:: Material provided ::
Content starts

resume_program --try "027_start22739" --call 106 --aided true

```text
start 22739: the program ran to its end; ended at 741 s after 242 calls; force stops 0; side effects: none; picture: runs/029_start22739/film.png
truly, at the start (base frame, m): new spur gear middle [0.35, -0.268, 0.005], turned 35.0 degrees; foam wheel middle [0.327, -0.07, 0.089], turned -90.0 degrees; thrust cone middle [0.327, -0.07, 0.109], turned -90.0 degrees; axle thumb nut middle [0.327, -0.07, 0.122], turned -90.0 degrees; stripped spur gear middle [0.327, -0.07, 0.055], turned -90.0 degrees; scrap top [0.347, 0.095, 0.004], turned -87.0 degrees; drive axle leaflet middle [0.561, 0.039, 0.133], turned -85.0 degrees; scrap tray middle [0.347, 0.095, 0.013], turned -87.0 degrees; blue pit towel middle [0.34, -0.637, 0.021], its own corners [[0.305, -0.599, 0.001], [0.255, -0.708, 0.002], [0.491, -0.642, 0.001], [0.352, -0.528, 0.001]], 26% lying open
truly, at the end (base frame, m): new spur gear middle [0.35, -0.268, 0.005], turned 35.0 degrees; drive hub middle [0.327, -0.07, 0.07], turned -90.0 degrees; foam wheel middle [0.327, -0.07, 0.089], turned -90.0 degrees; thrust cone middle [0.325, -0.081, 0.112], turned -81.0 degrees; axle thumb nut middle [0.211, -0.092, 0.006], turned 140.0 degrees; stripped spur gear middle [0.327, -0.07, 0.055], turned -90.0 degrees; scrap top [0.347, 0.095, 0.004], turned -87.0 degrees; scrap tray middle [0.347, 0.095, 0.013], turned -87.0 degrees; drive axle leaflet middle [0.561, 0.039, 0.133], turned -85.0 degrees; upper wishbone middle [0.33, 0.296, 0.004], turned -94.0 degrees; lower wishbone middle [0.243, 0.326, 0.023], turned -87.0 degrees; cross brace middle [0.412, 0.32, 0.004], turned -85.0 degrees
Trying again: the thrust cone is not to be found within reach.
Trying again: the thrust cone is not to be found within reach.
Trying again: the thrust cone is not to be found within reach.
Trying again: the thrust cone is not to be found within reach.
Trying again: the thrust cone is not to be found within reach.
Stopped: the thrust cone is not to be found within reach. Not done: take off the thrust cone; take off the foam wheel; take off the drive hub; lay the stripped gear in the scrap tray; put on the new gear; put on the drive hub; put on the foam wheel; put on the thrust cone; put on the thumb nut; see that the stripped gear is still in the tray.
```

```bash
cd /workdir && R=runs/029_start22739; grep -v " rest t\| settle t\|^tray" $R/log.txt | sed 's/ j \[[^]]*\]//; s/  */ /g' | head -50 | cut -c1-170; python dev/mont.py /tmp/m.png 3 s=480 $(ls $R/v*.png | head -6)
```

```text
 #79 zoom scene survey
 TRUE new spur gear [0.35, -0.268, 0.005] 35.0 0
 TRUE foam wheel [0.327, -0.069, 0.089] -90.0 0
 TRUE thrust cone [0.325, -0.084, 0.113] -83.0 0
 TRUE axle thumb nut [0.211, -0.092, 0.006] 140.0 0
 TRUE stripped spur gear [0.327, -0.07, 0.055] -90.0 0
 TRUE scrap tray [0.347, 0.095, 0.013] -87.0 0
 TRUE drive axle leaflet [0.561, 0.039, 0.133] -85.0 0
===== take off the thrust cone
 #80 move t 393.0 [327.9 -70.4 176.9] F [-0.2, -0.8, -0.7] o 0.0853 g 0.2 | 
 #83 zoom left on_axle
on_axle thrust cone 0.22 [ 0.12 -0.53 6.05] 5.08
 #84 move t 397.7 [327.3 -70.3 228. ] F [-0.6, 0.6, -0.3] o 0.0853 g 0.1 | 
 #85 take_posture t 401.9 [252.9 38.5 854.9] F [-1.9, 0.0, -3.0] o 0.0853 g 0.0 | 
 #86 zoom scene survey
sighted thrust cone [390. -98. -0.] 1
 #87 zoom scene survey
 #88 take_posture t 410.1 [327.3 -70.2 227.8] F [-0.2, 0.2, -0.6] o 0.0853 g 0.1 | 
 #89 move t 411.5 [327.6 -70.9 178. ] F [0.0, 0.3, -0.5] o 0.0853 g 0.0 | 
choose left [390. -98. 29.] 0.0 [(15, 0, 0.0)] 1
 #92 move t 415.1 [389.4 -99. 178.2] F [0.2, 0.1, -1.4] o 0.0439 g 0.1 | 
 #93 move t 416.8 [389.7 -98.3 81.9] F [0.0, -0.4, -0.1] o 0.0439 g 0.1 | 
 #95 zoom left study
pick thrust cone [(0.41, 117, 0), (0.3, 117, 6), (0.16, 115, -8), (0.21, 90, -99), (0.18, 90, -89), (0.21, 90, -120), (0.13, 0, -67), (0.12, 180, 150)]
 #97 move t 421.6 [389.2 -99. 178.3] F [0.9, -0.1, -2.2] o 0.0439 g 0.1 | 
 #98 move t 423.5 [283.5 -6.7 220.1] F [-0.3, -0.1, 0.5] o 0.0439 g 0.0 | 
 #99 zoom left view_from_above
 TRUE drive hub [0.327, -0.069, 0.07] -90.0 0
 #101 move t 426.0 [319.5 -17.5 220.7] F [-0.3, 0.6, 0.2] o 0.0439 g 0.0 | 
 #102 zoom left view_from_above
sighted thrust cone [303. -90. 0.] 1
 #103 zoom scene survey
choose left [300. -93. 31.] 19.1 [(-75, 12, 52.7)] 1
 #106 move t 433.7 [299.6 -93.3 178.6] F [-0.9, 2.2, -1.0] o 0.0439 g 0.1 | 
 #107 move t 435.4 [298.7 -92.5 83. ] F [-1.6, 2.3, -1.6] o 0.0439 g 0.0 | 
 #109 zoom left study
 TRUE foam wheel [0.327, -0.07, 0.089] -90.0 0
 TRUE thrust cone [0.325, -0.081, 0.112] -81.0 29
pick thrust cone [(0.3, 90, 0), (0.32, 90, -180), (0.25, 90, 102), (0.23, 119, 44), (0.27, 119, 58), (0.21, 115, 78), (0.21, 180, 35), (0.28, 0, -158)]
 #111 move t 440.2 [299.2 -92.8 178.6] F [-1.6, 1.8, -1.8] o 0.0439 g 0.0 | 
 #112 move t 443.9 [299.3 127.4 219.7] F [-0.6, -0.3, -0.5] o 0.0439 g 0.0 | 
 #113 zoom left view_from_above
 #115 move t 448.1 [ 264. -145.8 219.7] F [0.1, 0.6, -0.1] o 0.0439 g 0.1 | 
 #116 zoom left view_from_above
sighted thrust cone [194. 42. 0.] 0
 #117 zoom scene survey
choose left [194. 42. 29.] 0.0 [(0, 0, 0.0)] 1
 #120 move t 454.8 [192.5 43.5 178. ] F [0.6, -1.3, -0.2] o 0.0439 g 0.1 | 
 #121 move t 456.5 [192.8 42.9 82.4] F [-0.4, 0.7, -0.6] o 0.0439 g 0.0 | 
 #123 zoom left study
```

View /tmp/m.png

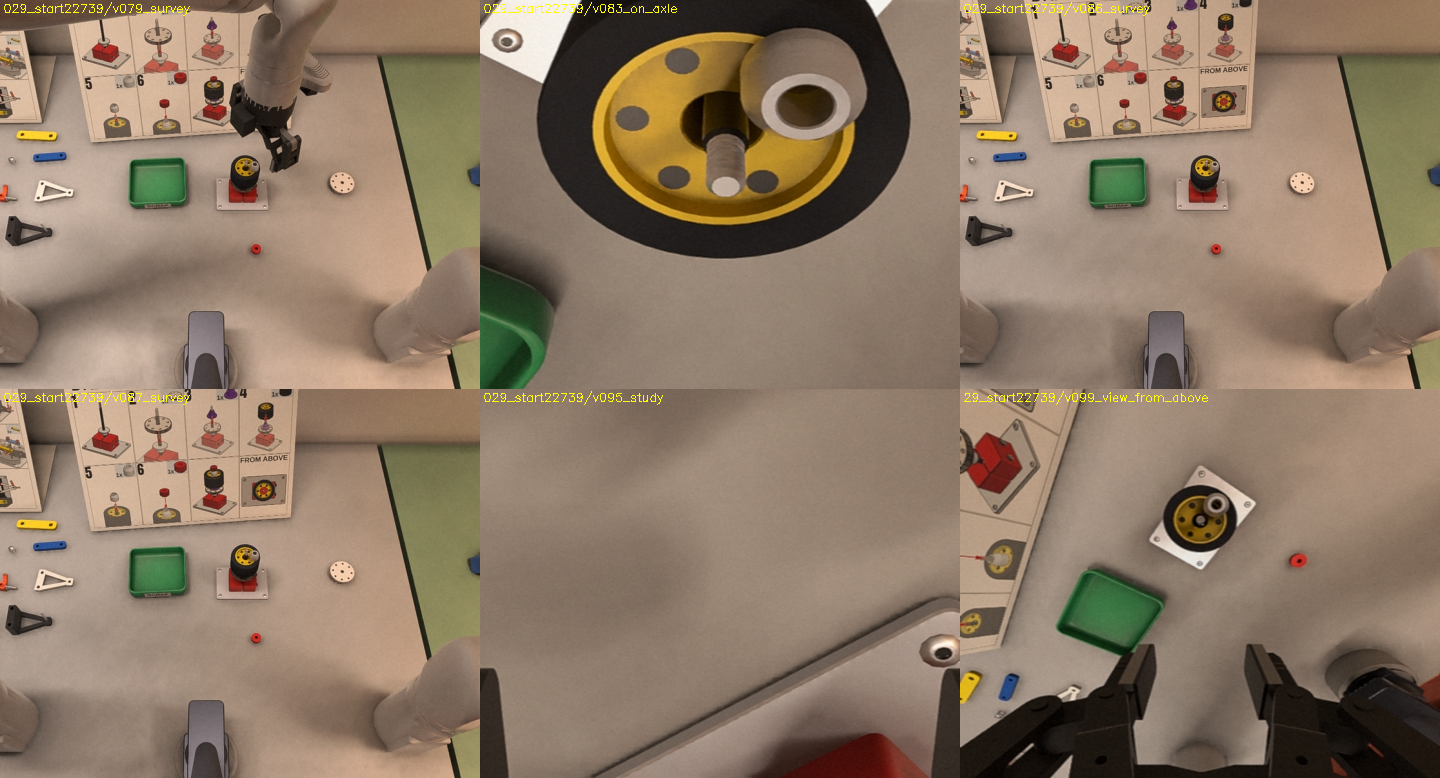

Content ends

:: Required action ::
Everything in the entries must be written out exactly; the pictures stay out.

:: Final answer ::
resume_program --try "027_start22739" --call 106 --aided true

```text
start 22739: the program ran to its end; ended at 741 s after 242 calls; force stops 0; side effects: none; picture: runs/029_start22739/film.png
truly, at the start (base frame, m): new spur gear middle [0.35, -0.268, 0.005], turned 35.0 degrees; foam wheel middle [0.327, -0.07, 0.089], turned -90.0 degrees; thrust cone middle [0.327, -0.07, 0.109], turned -90.0 degrees; axle thumb nut middle [0.327, -0.07, 0.122], turned -90.0 degrees; stripped spur gear middle [0.327, -0.07, 0.055], turned -90.0 degrees; scrap top [0.347, 0.095, 0.004], turned -87.0 degrees; drive axle leaflet middle [0.561, 0.039, 0.133], turned -85.0 degrees; scrap tray middle [0.347, 0.095, 0.013], turned -87.0 degrees; blue pit towel middle [0.34, -0.637, 0.021], its own corners [[0.305, -0.599, 0.001], [0.255, -0.708, 0.002], [0.491, -0.642, 0.001], [0.352, -0.528, 0.001]], 26% lying open
truly, at the end (base frame, m): new spur gear middle [0.35, -0.268, 0.005], turned 35.0 degrees; drive hub middle [0.327, -0.07, 0.07], turned -90.0 degrees; foam wheel middle [0.327, -0.07, 0.089], turned -90.0 degrees; thrust cone middle [0.325, -0.081, 0.112], turned -81.0 degrees; axle thumb nut middle [0.211, -0.092, 0.006], turned 140.0 degrees; stripped spur gear middle [0.327, -0.07, 0.055], turned -90.0 degrees; scrap top [0.347, 0.095, 0.004], turned -87.0 degrees; scrap tray middle [0.347, 0.095, 0.013], turned -87.0 degrees; drive axle leaflet middle [0.561, 0.039, 0.133], turned -85.0 degrees; upper wishbone middle [0.33, 0.296, 0.004], turned -94.0 degrees; lower wishbone middle [0.243, 0.326, 0.023], turned -87.0 degrees; cross brace middle [0.412, 0.32, 0.004], turned -85.0 degrees
Trying again: the thrust cone is not to be found within reach.
Trying again: the thrust cone is not to be found within reach.
Trying again: the thrust cone is not to be found within reach.
Trying again: the thrust cone is not to be found within reach.
Trying again: the thrust cone is not to be found within reach.
Stopped: the thrust cone is not to be found within reach. Not done: take off the thrust cone; take off the foam wheel; take off the drive hub; lay the stripped gear in the scrap tray; put on the new gear; put on the drive hub; put on the foam wheel; put on the thrust cone; put on the thumb nut; see that the stripped gear is still in the tray.
```

```bash
cd /workdir && R=runs/029_start22739; grep -v " rest t\| settle t\|^tray" $R/log.txt | sed 's/ j \[[^]]*\]//; s/  */ /g' | head -50 | cut -c1-170; python dev/mont.py /tmp/m.png 3 s=480 $(ls $R/v*.png | head -6)
```

```text
 #79 zoom scene survey
 TRUE new spur gear [0.35, -0.268, 0.005] 35.0 0
 TRUE foam wheel [0.327, -0.069, 0.089] -90.0 0
 TRUE thrust cone [0.325, -0.084, 0.113] -83.0 0
 TRUE axle thumb nut [0.211, -0.092, 0.006] 140.0 0
 TRUE stripped spur gear [0.327, -0.07, 0.055] -90.0 0
 TRUE scrap tray [0.347, 0.095, 0.013] -87.0 0
 TRUE drive axle leaflet [0.561, 0.039, 0.133] -85.0 0
===== take off the thrust cone
 #80 move t 393.0 [327.9 -70.4 176.9] F [-0.2, -0.8, -0.7] o 0.0853 g 0.2 | 
 #83 zoom left on_axle
on_axle thrust cone 0.22 [ 0.12 -0.53 6.05] 5.08
 #84 move t 397.7 [327.3 -70.3 228. ] F [-0.6, 0.6, -0.3] o 0.0853 g 0.1 | 
 #85 take_posture t 401.9 [252.9 38.5 854.9] F [-1.9, 0.0, -3.0] o 0.0853 g 0.0 | 
 #86 zoom scene survey
sighted thrust cone [390. -98. -0.] 1
 #87 zoom scene survey
 #88 take_posture t 410.1 [327.3 -70.2 227.8] F [-0.2, 0.2, -0.6] o 0.0853 g 0.1 | 
 #89 move t 411.5 [327.6 -70.9 178. ] F [0.0, 0.3, -0.5] o 0.0853 g 0.0 | 
choose left [390. -98. 29.] 0.0 [(15, 0, 0.0)] 1
 #92 move t 415.1 [389.4 -99. 178.2] F [0.2, 0.1, -1.4] o 0.0439 g 0.1 | 
 #93 move t 416.8 [389.7 -98.3 81.9] F [0.0, -0.4, -0.1] o 0.0439 g 0.1 | 
 #95 zoom left study
pick thrust cone [(0.41, 117, 0), (0.3, 117, 6), (0.16, 115, -8), (0.21, 90, -99), (0.18, 90, -89), (0.21, 90, -120), (0.13, 0, -67), (0.12, 180, 150)]
 #97 move t 421.6 [389.2 -99. 178.3] F [0.9, -0.1, -2.2] o 0.0439 g 0.1 | 
 #98 move t 423.5 [283.5 -6.7 220.1] F [-0.3, -0.1, 0.5] o 0.0439 g 0.0 | 
 #99 zoom left view_from_above
 TRUE drive hub [0.327, -0.069, 0.07] -90.0 0
 #101 move t 426.0 [319.5 -17.5 220.7] F [-0.3, 0.6, 0.2] o 0.0439 g 0.0 | 
 #102 zoom left view_from_above
sighted thrust cone [303. -90. 0.] 1
 #103 zoom scene survey
choose left [300. -93. 31.] 19.1 [(-75, 12, 52.7)] 1
 #106 move t 433.7 [299.6 -93.3 178.6] F [-0.9, 2.2, -1.0] o 0.0439 g 0.1 | 
 #107 move t 435.4 [298.7 -92.5 83. ] F [-1.6, 2.3, -1.6] o 0.0439 g 0.0 | 
 #109 zoom left study
 TRUE foam wheel [0.327, -0.07, 0.089] -90.0 0
 TRUE thrust cone [0.325, -0.081, 0.112] -81.0 29
pick thrust cone [(0.3, 90, 0), (0.32, 90, -180), (0.25, 90, 102), (0.23, 119, 44), (0.27, 119, 58), (0.21, 115, 78), (0.21, 180, 35), (0.28, 0, -158)]
 #111 move t 440.2 [299.2 -92.8 178.6] F [-1.6, 1.8, -1.8] o 0.0439 g 0.0 | 
 #112 move t 443.9 [299.3 127.4 219.7] F [-0.6, -0.3, -0.5] o 0.0439 g 0.0 | 
 #113 zoom left view_from_above
 #115 move t 448.1 [ 264. -145.8 219.7] F [0.1, 0.6, -0.1] o 0.0439 g 0.1 | 
 #116 zoom left view_from_above
sighted thrust cone [194. 42. 0.] 0
 #117 zoom scene survey
choose left [194. 42. 29.] 0.0 [(0, 0, 0.0)] 1
 #120 move t 454.8 [192.5 43.5 178. ] F [0.6, -1.3, -0.2] o 0.0439 g 0.1 | 
 #121 move t 456.5 [192.8 42.9 82.4] F [-0.4, 0.7, -0.6] o 0.0439 g 0.0 | 
 #123 zoom left study
```

View /tmp/m.png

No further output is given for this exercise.